A possibilidade de subnotificação foi considerada uma variável pouco relevante, já que foram feitas comparações de cidades com estrutura de saúde equivalente. “A principal diferença foi o voto em Bolsonaro”, sustenta Christovam Barcellos, geógrafo e pesquisador em saúde pública da Fiocruz e um dos autores do artigo.

Uma das comparações feitas foi entre as cidades de Crato (CE) e de Sapiranga (RS), ambas consideradas grandes e de IDH médio. Enquanto a primeira registrou uma taxa de 110 mortes pela covid-19 a cada 100 mil habitantes, a segunda teve um índice de 360 óbitos por 100 mil habitantes. “Se a gente comparar municípios médios com IDH alto, aqueles que são bolsonaristas têm quase o dobro da taxa de mortalidade [por Covid-19] de municípios de igual estatura”, afirma Christovam Barcellos.

Chapecó, em Santa Catarina, também chamou a atenção dos pesquisadores. Considerado um município médio, com bom IDH e bons serviços de saúde, a cidade mantinha em 2020 um número de óbitos inferior à média nacional.

Com a posse do aliado de Bolsonaro, o prefeito João Rodrigues (PSD), a cidade registrou, no início de maio de 2021, uma taxa de óbitos acumulada 75% maior que a do país.
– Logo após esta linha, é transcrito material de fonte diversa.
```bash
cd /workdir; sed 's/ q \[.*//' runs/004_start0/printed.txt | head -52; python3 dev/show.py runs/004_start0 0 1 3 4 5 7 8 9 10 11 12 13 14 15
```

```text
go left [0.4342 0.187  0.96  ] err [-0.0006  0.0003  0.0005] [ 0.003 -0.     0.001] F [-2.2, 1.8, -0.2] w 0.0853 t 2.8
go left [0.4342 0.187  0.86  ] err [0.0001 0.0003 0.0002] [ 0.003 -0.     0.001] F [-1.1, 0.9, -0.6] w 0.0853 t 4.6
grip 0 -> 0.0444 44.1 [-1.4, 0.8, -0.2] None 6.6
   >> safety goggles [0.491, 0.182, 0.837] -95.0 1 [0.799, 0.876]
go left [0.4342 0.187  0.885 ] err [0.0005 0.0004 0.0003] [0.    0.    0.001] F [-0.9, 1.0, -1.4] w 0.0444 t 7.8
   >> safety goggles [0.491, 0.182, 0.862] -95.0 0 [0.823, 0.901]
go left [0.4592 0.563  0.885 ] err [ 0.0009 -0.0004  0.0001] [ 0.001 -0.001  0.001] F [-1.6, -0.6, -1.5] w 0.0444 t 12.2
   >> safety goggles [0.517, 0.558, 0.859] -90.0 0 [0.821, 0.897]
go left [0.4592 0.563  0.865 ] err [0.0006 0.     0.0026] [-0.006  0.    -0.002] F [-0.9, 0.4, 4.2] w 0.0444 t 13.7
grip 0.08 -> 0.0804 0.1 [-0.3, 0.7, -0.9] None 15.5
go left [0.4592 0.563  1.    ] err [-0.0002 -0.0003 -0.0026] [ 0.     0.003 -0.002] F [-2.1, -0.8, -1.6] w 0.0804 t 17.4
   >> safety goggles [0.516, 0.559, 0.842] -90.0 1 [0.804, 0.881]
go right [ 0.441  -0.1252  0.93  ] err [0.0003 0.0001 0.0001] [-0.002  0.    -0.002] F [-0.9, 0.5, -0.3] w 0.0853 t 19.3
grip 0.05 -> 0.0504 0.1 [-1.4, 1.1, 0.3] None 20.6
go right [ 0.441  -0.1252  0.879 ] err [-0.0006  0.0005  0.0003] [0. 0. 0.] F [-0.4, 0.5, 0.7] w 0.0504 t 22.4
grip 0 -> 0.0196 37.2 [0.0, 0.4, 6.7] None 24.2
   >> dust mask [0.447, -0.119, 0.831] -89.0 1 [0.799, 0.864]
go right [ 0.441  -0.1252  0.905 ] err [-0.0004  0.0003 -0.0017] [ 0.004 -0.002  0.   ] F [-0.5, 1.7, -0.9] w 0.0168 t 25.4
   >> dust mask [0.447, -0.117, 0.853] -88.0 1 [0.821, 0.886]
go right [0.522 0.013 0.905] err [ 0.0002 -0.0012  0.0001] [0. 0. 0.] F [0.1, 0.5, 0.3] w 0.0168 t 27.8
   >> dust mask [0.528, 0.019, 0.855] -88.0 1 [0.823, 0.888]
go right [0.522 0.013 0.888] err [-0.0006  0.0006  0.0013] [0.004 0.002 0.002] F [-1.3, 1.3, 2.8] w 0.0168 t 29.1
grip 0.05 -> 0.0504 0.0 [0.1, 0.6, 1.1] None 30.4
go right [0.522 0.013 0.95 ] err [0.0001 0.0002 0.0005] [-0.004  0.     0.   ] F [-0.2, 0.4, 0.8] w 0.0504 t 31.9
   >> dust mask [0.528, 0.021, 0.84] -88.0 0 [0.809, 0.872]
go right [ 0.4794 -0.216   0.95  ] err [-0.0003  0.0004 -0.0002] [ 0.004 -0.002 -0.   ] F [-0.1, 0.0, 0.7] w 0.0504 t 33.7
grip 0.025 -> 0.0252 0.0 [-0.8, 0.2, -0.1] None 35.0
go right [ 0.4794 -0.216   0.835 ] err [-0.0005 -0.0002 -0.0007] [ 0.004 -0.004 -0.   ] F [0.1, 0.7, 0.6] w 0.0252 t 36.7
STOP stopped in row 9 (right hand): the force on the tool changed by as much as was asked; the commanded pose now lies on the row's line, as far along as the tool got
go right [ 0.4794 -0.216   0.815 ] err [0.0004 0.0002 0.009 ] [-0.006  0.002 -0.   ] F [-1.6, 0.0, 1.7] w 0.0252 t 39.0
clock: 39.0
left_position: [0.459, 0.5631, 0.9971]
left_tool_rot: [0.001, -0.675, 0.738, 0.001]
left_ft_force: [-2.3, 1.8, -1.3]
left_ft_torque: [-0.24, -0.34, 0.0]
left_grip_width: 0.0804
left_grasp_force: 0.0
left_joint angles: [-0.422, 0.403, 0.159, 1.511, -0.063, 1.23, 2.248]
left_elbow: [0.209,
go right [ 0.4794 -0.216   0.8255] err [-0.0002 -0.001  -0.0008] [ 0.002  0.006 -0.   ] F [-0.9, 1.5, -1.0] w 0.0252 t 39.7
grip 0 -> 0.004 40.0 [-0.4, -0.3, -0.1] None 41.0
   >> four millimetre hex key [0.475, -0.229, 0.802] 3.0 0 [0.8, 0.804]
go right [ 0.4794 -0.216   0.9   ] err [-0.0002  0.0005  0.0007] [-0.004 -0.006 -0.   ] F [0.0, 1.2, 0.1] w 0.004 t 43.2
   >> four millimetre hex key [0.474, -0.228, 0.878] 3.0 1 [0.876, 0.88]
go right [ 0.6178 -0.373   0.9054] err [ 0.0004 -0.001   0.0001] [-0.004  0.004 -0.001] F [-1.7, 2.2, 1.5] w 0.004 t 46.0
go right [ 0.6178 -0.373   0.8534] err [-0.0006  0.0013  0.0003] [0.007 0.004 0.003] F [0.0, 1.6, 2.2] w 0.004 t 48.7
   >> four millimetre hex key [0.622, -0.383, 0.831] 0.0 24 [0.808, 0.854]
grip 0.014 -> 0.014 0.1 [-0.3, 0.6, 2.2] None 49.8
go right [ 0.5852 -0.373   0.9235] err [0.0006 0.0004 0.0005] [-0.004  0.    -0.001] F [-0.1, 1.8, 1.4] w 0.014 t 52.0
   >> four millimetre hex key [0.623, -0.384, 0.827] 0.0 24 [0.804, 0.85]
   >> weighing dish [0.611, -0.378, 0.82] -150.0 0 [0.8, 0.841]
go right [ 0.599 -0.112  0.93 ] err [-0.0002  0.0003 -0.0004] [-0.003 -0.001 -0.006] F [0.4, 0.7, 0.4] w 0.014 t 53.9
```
Ele foi defensor do “tratamento precoce”, sem eficácia comprovada, e do que chamava de lockdown inverso, com comércios abertos e doentes sendo atendidos em casa.

“O discurso de negação reforça as iniciativas de pequenos grupos – cada vez mais conectados à distância por meio de plataformas digitais – que buscam se proteger contra um inimigo comum, às vezes imaginário. Esses discursos e práticas nunca estão voltados para o vírus em si, mas sim para sua encarnação simbólica em instituições e figuras públicas, medicamentos terapêuticos, leis, atividades socioeconômicas e grupos minoritários que são adotados como inimigos ou aliados. Adotar um ou outro inimigo, que é marcado pela identidade do grupo, pode influenciar o comportamento das pessoas em suas comunidades”, conclui o estudo. 

Uma das conclusões do artigo publicado na Lancet é que, com a ausência de uma coordenação nacional pelo governo federal, os municípios passaram a ter um papel central na transmissão de informações sobre a pandemia. E, no caso de cidades de pequeno e médio porte, as palavras de lideranças políticas e empresariais tiveram ainda mais peso.